Landon is a daddy’s girl, but now that she’s in her thirties, Daddy wants Landon to take responsibility for her own life. Silly man! How is she going to pay for a bourbon bar, an online magazine, and a shop selling her stupid artwork with her own meager funds? Daddy tells her to pick one thing and stick to it. And by the way, he’s getting tired of this open wallet policy. Landon whines that she doesn’t want to be limited to one thing. In her tearful talking head, she claims that some days she can’t get out of bed, and figuring out her life so, so hard.
Sell that bullshit to someone else, because most of us have had to work for everything we have. Welcome to the real world, honey. I just couldn’t find any sympathy in my cold, tiny heart for Landon. #RichPeopleProblems
With Kathryn, the struggle is real. No, I’m not talking about her bun in the oven or her issues with Thomas. I’m talking about the fact that she was not invited to Patricia’s flamingo party! She calls Thomas to complain about feeling left out. He decides to man up and do something about it.
#NewCraig is getting serious about life, too. He meets up with Cameran his sister from a different mister, to buy a ring for his rich girlfriend, Naomie. He’s punching above his weight with this one, so he wants to lock it down and he needs Cameran to help him pick the right pre-engagement ring. *record screech* What now? A pre-engagement ring? Boy needs to look up the definition of adult, because adults get fully engaged.
Thomas decides to honor at least one promise. After using his pink Clarisonic he heads over to Patty’s house. He tries to bribe her with a big ass candle and lots of empty flattery to get Kathryn an invite to the party, but Miss Patty ain’t having it. In her opinion, Kathyryn is a hot, angry mess. Final answer: not in this lifetime.
Now comes the big day for the polo match. JD and his wife, Elizabeth, are excited to see Kathryn and the baby. They can’t understand why Kathryn has distanced herself from them. They are Kenzie‘s godparents after all.

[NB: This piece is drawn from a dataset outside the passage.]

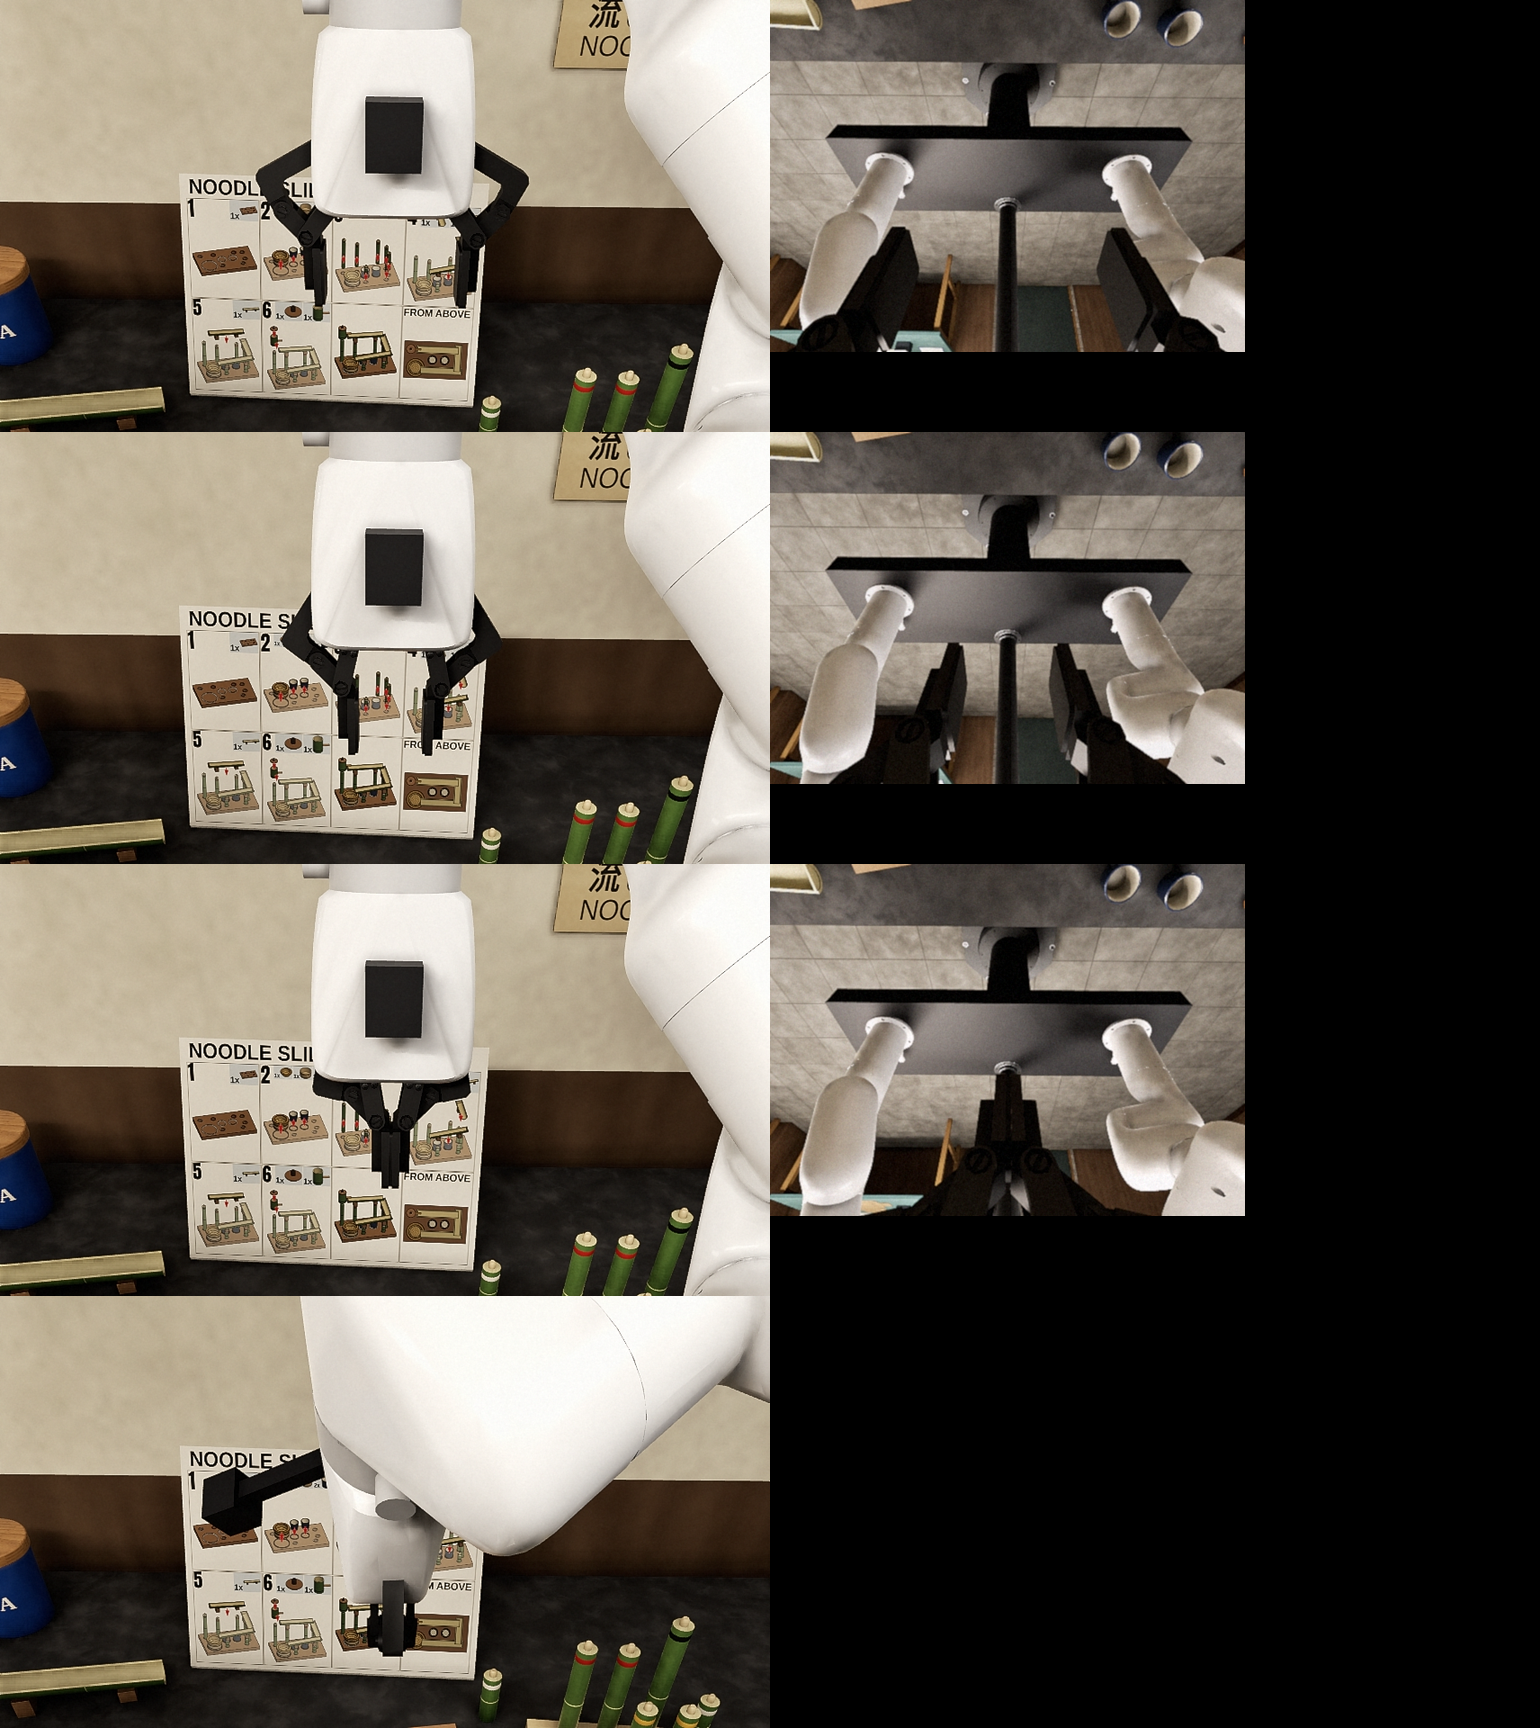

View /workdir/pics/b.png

Jen makes a two hour drive in her Maserati to pick up Kathryn and the baby. Then she turns around and drives another two hours to the polo match. But when they arrive, Kathryn refuses to get out of the car. She’s disgusted to see T-Rav‘s friends present, sipping cocktails. How dare he invite these people to his own event? This was supposed to be a family day. When she does finally emerge, Kathryn acts bitchy to everyone. She leaves Nanny Dawn in charge and makes for the porta potty. When she steps out, she sees Elizabeth helping Kensie put on her shoe, and all hell breaks loose.
Kathryn has all sorts of excuses for her anger. She was upset about having alcohol in Kensie’s presence. (Right, because Thomas is sober.) Elizabeth offered to douse the drinks, but Kathryn doesn’t care, she just wants to leave.
I couldn’t figure out why Kathryn was being so irrational. It made zero sense, but JD claims he’s seen this type of behavior before, and I believe him.
Kathryn orders Nanny Dawn to take the baby back to her parents’ home. Another two hour drive. If I were a betting woman, I’d say Kathryn wanted some baby-free time with Jen before going back to the country. Why drive separate cars if they’re all heading home, hmmm?
Thomas loses his polo match, and as he looks around, he wonders aloud what happened to Kathryn. After a few minutes, he realizes the baby isn’t there either. “Where’s my baby?” he demands. He whips off his shirt in anger. After all, he only gets six days a month with Kensie. He promises retribution against Kathryn.
And there you have it. So what’s your take? Should Craig go full-on engagement ring? Should T-Rav and Kathryn have their baby-makers tied? And what is Kathryn’s deal—hormones or cray-cray? I’ll let you hash it out in the comments.